I recognized the postured chess match and I paused before I replied. Pop, the meaning of life is to live… with meaning.
Good grief was I an arrogant young man! My humility has germinated and grown in the last 30 years, and I admit that I haven’t figured out the meaning of life yet; however, I have zeroed in on several factors that give life meaning.
The endeavor of creating a suicide prevention model began many years ago when my brother, David, ended his life. Suicide bereavement was simultaneously agonizing and confusing. The perplexities of my grief awoke a strange motivation to understand my experiences, and I found that I was unable to live a banal life any longer. I was searching for an exit within the dark room of my pain. Surely, there was more to grief than just regret and loss.
I began researching the existing literature about suicide loss, and I was dissatisfied with my options. It seemed that all of the prevailing screenings and assessments targeted depression and anxiety. While these approaches are logical and parallel to medical models (reduce symptoms of disease), clinicians and professionals were only urged to identify concerns and potential dangers. Everything was an illness reduction model.
What if a different philosophy could drive suicide assessment?
Perhaps clinicians could assess for variables of strength and wellness prior to interviewing for directions of death and despair. Living ideation, rather than suicidal ideation, would potentially outcompete symptoms of depression and hopelessness.

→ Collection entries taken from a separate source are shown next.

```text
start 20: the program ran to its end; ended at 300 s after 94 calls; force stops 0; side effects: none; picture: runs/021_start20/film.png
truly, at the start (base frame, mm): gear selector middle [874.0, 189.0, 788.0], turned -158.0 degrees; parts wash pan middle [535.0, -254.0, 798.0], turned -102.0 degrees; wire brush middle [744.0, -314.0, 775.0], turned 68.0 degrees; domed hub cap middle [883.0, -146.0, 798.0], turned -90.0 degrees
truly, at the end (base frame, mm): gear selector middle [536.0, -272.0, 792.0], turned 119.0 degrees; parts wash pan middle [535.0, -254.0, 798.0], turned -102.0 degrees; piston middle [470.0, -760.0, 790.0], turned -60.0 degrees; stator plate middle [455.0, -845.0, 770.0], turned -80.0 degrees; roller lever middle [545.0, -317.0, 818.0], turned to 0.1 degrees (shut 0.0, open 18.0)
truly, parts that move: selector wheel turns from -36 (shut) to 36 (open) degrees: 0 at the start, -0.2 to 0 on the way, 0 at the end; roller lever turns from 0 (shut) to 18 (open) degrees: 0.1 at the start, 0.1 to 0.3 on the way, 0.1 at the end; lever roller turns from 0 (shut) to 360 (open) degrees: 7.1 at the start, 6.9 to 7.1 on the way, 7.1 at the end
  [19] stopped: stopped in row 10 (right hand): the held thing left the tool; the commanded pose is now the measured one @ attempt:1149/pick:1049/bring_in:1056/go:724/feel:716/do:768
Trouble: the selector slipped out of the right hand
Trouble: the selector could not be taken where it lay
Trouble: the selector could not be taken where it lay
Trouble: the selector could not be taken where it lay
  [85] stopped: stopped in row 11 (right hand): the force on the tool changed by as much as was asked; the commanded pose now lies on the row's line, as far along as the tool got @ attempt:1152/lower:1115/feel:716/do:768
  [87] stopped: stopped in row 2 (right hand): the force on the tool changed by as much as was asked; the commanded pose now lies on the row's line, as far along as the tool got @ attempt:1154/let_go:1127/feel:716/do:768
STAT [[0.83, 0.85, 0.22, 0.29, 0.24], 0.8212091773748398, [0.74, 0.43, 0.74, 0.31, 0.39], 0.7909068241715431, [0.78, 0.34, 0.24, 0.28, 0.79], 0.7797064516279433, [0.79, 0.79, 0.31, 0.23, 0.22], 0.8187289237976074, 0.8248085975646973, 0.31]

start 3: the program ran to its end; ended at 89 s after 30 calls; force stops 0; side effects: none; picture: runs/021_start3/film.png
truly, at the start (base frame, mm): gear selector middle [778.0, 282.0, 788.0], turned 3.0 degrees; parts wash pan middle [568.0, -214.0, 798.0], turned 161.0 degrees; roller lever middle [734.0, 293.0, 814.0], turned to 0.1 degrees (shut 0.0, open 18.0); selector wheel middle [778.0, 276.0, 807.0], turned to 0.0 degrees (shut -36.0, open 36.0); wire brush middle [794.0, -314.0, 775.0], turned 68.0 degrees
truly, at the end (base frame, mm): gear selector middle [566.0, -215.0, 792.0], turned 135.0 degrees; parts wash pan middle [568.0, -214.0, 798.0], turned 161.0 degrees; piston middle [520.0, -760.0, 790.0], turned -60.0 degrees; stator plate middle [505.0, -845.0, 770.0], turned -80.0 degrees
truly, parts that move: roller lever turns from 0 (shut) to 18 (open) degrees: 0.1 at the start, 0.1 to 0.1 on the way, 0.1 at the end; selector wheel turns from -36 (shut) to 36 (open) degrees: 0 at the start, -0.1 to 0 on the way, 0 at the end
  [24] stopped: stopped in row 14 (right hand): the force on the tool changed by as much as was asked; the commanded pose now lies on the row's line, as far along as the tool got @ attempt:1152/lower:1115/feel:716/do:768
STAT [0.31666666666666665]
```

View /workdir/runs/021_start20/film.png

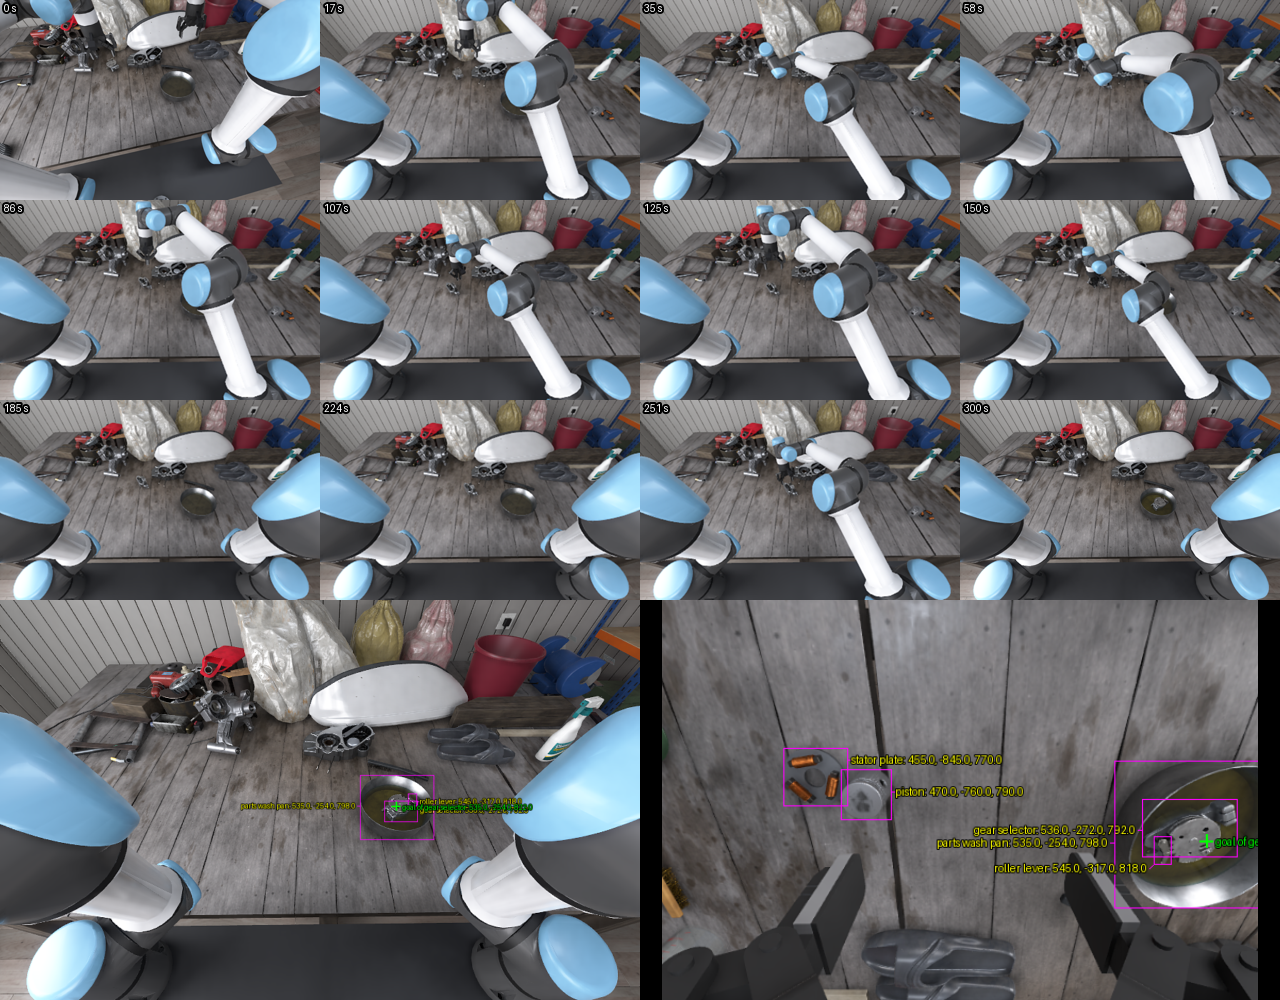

My current philosophy and approach of Living Ideation is an accumulation of three dissertation projects (two rejected) and multiple research endeavors. The first two dissertations attempted to reduce and prevent suicide. I remember a committee member from another department sitting across the table from me saying, Steve, it's like you're trying to cure suicide.
I said, Well, of course I am!
And then I heard myself. What a fool I was; there is no cure for suicide. Yet, if you are holding this book, you and I are joined in the herculean efforts of trying to better ourselves while assisting people in knowing their own vitality. We are trying to cure, or at least minimize, death by suicide.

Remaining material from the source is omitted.